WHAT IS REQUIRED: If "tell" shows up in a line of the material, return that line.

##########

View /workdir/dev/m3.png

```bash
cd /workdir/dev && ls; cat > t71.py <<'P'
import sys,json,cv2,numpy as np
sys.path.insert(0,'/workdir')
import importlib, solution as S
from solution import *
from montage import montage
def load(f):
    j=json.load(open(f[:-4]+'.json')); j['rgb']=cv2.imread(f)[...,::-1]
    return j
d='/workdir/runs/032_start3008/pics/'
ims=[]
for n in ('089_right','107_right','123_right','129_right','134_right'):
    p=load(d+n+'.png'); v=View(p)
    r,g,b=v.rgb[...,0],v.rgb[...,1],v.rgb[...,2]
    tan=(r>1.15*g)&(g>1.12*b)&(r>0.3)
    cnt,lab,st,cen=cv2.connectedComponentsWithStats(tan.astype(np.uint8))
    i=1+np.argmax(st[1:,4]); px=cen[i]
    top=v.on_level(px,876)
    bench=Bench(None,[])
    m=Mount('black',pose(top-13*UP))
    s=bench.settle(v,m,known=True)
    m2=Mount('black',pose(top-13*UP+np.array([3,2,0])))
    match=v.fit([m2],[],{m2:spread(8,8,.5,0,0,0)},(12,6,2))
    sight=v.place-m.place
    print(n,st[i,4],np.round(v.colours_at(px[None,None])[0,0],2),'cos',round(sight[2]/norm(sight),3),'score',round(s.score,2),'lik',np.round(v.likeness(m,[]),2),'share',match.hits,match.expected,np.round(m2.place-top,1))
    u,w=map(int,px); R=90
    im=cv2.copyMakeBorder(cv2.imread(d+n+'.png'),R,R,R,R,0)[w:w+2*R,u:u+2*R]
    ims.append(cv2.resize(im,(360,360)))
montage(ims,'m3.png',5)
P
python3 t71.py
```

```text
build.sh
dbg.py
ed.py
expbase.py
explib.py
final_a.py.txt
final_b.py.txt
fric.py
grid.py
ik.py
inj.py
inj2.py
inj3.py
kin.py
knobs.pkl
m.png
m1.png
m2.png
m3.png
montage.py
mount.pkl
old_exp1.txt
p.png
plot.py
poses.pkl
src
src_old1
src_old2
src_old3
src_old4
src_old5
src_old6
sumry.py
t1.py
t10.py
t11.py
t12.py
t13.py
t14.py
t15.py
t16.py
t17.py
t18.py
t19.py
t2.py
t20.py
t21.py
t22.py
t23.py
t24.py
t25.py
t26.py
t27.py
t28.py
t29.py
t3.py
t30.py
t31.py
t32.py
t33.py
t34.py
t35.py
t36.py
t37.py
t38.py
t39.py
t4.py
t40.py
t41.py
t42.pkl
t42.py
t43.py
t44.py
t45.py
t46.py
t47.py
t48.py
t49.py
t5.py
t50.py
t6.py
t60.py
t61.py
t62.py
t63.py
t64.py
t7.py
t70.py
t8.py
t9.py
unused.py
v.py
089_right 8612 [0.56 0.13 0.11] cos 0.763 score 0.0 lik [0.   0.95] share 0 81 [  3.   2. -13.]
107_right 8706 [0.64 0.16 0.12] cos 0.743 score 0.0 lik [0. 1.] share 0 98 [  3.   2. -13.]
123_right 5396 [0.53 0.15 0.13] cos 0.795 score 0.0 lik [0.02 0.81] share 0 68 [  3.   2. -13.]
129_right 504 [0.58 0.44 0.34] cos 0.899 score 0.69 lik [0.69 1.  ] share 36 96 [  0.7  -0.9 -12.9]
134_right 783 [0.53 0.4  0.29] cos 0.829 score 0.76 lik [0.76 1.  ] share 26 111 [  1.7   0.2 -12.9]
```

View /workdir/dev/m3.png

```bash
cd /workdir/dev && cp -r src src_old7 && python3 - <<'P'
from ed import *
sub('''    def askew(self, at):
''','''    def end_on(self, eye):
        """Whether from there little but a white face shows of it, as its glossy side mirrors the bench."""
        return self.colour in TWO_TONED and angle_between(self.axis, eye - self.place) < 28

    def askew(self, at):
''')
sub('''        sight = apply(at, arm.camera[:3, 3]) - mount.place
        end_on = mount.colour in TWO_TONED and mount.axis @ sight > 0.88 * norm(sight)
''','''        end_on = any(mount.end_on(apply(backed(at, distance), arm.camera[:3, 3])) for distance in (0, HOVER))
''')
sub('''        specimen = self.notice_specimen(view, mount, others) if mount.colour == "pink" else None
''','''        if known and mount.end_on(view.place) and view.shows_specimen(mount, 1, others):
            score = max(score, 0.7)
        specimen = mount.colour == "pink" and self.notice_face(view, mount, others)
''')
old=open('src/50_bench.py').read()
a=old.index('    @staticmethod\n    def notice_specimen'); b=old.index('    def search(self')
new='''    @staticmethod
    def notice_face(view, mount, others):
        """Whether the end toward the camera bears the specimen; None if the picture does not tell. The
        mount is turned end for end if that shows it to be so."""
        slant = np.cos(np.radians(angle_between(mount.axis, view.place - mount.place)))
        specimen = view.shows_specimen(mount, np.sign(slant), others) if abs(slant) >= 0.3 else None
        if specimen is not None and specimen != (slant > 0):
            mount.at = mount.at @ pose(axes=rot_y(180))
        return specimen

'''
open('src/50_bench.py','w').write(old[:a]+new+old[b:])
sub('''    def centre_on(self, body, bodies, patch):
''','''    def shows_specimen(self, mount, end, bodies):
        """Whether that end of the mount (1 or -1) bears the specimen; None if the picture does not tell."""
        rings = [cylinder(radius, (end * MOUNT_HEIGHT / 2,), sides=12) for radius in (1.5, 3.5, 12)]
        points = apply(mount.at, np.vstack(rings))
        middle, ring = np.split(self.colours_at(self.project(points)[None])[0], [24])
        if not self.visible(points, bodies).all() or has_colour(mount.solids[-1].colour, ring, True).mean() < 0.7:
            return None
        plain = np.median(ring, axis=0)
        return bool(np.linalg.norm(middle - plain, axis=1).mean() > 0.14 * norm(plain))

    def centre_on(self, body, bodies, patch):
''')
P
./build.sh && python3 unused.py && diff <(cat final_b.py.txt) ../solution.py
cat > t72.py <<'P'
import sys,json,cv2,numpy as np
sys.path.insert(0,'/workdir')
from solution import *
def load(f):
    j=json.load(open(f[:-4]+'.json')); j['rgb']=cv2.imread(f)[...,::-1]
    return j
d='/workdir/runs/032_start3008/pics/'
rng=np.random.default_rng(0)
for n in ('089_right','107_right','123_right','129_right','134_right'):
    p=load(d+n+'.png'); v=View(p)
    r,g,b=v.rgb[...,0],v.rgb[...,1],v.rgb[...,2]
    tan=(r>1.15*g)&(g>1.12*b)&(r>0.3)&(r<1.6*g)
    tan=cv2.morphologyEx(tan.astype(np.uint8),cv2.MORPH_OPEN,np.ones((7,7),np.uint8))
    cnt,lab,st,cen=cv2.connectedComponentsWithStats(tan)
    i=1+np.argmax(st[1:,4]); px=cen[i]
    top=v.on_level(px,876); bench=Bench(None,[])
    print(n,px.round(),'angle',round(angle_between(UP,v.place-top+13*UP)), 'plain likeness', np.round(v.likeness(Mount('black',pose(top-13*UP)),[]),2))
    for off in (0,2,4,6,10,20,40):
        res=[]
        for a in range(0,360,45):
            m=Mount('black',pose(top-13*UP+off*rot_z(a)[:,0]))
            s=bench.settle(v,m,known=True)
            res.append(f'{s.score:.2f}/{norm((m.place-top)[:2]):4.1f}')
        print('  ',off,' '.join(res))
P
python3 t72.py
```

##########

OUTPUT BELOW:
        """Whether the end toward the camera bears the specimen; None if the picture does not tell. The
        """Whether that end of the mount (1 or -1) bears the specimen; None if the picture does not tell."""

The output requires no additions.